That covers quite a decent bit of ground: strategies in competitive games; games of negotiation, quasi-competitive, quasi-collaborative; games as play, pretend-competitive, non-competitive, playful — “For when the One Great Scorer comes to mark against your name, He writes – not that you won or lost – but how you played the Game” — and game as victory or defeat, period.

**

Now, get this, with an associative geopol link below, from Pine Gap s1 e6:

We’re on the same side really, aren’t we? I mean, we all just want to be safe and happy, and our leaders want to be rich and powerful.

Sure, but there are differences, too. See, uh, Americans play Chess, right? Where the object of the game is to kill the other king. A fest attack, a total victory. But we play Go, where the object of the game is to gradually own the most territory, slowly acquire a .. a winning position, which is a completely different approach — to, uh, life, business — even relationships ..

Read that, which ties up many strands in the plot of Pine Gap, and also applies interestingly to events in the South China Sea: “to gradually own the most territory, slowly acquire a .. a winning position”.
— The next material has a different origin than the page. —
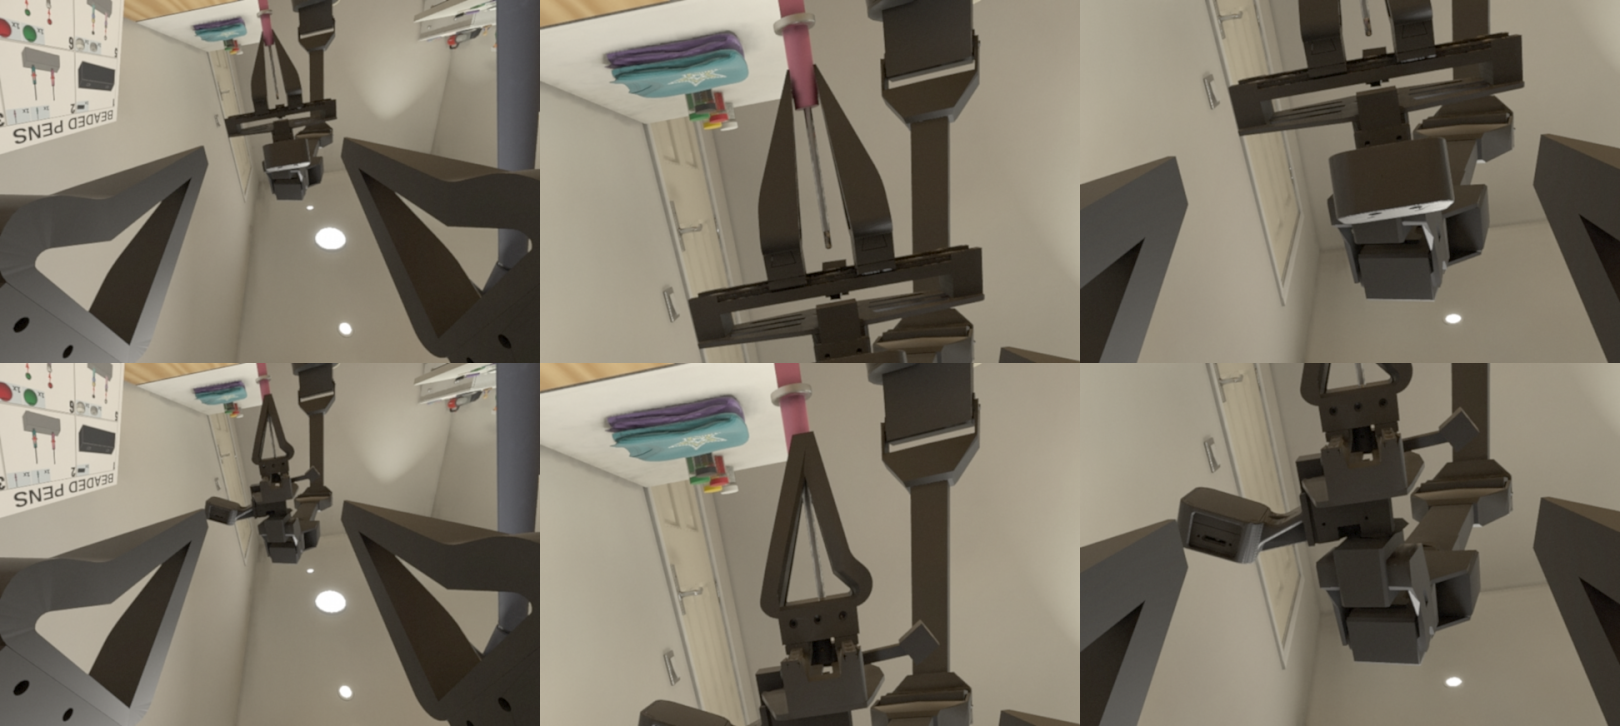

It’s been a good afternoon for picking up game quotes.

**

And holy moly, there’s more:

It’s not about winning, Kath, it’s about maintaining dominance. [..]

We keep everybody in check. [..]

You played a good long game, Paul..

We both played a pretty good long game, mate. I’ll be watching to see how yours plays out.

And the coup de grace, quietly yet quite viciously delivered, wrt a divorce & who gets to keep the cat — with high irony:

Shake hands, well played. Moving on, that’s me. No thoughts of revenge whatsoever.

ICYMI, Geopol: South China Sea

Saturday, December 8th, 2018

[ by Charles Cameron — this caught my eye, not an area i often think about, but important, important ]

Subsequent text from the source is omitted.